Rituximab Maintenance Prolongs Progression-Free Survival in Patients with Relapsed Follicular Lymphoma Undergoing High-Dose Chemotherapy and Autologous Transplantation

JHOP - June 2013 VOL 3, NO 2 - From the Literature
Robert J. Ignoffo, PharmD, FASHP, FCSHP

Professor of Pharmacy
College of Pharmacy
Touro University–California, Mare Island
Vallejo, CA
Clinical Professor Emeritus
University of California
San Francisco, CA

Background: In the majority of patients with follicular lymphoma (FL), chemotherapy results in initial high rates of remission, but the disease relapses in many patients. The response rates decrease in patients with relapsed disease, as does the response duration. A high-dose chemotherapy and autologous stem-cell transplantation (HDC-ASCT) strategy has been shown to improve outcomes in patients with FL recurrence. Although the role of rituximab maintenance in relapsed FL in the first-line and salvage settings has been established, the role of second-line rituximab maintenance after HDC-ASCT has not been investigated.
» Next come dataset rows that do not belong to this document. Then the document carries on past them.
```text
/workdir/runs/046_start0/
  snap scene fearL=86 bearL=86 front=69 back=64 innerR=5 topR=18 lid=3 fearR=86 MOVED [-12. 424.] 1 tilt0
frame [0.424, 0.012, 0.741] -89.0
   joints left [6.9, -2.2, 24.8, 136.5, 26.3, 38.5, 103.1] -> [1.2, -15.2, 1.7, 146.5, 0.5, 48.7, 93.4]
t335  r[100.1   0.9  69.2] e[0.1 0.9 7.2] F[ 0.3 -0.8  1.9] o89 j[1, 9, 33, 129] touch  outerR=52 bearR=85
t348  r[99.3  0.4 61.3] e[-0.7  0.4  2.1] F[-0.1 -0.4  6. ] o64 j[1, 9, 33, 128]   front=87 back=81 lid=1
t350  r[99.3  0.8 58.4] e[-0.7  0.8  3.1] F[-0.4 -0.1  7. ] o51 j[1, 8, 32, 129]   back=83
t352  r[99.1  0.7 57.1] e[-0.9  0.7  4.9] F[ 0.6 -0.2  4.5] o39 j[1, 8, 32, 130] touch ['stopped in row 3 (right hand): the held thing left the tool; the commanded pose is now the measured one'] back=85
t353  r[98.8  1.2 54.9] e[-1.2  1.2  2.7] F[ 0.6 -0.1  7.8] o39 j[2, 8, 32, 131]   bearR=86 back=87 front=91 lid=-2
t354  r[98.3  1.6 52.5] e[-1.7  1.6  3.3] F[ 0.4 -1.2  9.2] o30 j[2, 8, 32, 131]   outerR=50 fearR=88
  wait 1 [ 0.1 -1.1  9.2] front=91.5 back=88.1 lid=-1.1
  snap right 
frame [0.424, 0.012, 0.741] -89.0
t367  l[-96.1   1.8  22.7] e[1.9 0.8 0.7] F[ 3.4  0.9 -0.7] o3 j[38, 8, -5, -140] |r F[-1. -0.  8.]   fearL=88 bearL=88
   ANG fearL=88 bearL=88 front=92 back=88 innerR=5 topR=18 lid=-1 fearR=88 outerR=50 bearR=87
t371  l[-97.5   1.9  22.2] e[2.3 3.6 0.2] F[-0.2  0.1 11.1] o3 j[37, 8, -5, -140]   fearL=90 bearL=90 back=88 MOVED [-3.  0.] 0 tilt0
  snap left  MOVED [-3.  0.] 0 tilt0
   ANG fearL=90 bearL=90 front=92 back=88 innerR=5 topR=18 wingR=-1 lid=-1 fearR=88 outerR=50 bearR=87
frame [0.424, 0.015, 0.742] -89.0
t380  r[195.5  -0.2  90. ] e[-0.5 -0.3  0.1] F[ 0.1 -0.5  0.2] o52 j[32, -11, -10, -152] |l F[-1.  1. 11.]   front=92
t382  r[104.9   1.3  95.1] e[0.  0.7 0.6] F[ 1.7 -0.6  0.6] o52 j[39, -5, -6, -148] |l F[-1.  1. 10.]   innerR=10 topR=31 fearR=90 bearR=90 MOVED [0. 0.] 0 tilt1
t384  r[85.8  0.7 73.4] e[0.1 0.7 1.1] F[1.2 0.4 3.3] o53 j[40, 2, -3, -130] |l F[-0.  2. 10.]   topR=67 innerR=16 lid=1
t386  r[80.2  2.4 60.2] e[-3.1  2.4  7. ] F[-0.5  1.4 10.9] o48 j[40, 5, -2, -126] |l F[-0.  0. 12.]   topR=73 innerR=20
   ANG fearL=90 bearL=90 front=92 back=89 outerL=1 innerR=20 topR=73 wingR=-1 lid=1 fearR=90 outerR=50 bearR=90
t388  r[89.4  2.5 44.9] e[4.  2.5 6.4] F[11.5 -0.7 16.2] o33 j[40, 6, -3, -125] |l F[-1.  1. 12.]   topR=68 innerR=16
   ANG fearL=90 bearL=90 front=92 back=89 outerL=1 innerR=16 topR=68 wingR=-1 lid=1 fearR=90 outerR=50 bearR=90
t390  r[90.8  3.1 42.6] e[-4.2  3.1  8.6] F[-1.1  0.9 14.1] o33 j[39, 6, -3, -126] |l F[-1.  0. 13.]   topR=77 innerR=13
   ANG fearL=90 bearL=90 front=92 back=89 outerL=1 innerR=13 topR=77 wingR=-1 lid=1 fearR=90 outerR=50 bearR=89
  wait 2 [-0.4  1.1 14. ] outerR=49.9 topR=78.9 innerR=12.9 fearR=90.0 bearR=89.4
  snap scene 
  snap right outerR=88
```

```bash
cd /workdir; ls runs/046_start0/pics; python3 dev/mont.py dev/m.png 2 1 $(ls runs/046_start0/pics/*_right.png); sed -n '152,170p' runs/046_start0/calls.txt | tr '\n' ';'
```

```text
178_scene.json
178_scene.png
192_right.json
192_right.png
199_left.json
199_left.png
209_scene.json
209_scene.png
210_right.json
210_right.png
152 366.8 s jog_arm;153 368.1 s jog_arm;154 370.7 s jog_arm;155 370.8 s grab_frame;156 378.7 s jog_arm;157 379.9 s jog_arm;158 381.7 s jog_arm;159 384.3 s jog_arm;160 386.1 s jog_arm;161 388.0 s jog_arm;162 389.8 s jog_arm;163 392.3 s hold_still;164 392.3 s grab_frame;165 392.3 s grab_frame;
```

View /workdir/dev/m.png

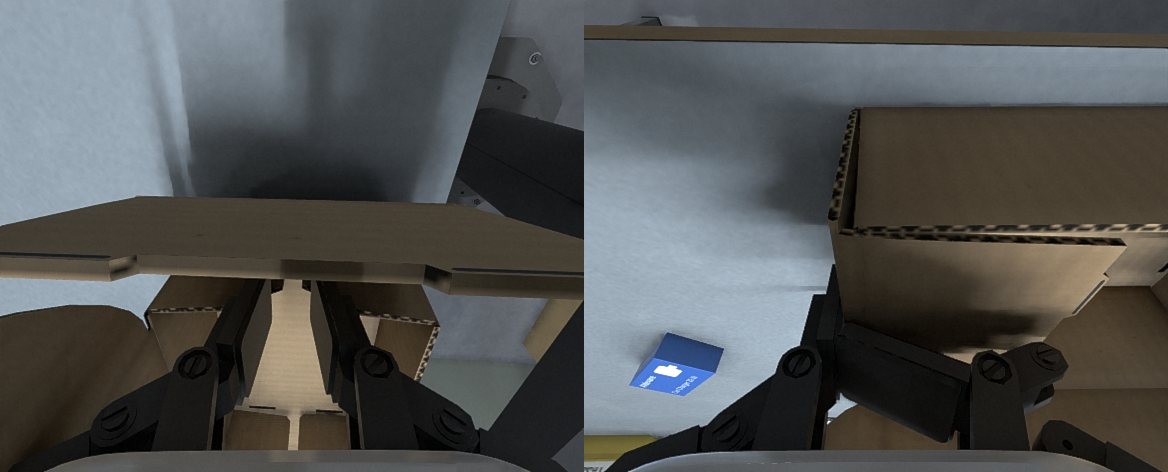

Design: This is the first randomized prospective study to compare the safety and efficacy of rituximab use as an in vivo purging agent before collecting the stem-cell product and/or as post-ASCT maintenance therapy. Between October 1999 and April 2006, 280 patients with relapsed FL who achieved complete remission (CR) or very good partial remission (VGPR) were enrolled in the European Group for Blood and Marrow Transplantation Lymphoma 1 trial, which was conducted in 87 centers in 13 countries. (The trial was stopped early because of slow recruitment.) Patients were randomized in a 2 × 2 factorial design to rituximab purging (N = 141) versus no rituximab purging (N = 139), and to rituximab maintenance (N = 138) versus no rituximab maintenance (N = 142). The randomization was stratified by CR versus VGPR and by number of remissions. The primary end point was progression-free survival (PFS).

Results: Various chemotherapy regimens were used to reinduce remission in these patients. After reinduction chemotherapy, 84 (30%) patients had CR and 196 (70%) patients had VGPR. Overall, 80 (29%) patients withdrew from the trial, with similar withdrawal rates between the groups. A total of 6 patients withdrew after ASCT; 57 patients did not mobilize; 3 patients were not eligible; 14 patients were noncompliant; 5 withdrew because of a severe adverse event; and 1 withdrew for other reasons. In vivo purging with rituximab had no effect on PFS at 10 years: the PFS rate was 48.6% (95% confidence interval [CI], 39.6-56.9) with rituximab purging versus 42.0% (95% CI, 33.5-50.4) without purging. By contrast, ri- tuximab maintenance had a significant impact on PFS: at 10 years, the PFS rate for rituximab maintenance was 54% (95% CI, 45.0-62.2) versus only 37% (95% CI, 28.6-45.3) without rituximab maintenance. No impact on overall survival (OS) was seen in any of the groups. This study shows for the first time the benefit and safety of rituximab maintenance for up to 8 months after HDC-ASCT in prolonging patients’ PFS.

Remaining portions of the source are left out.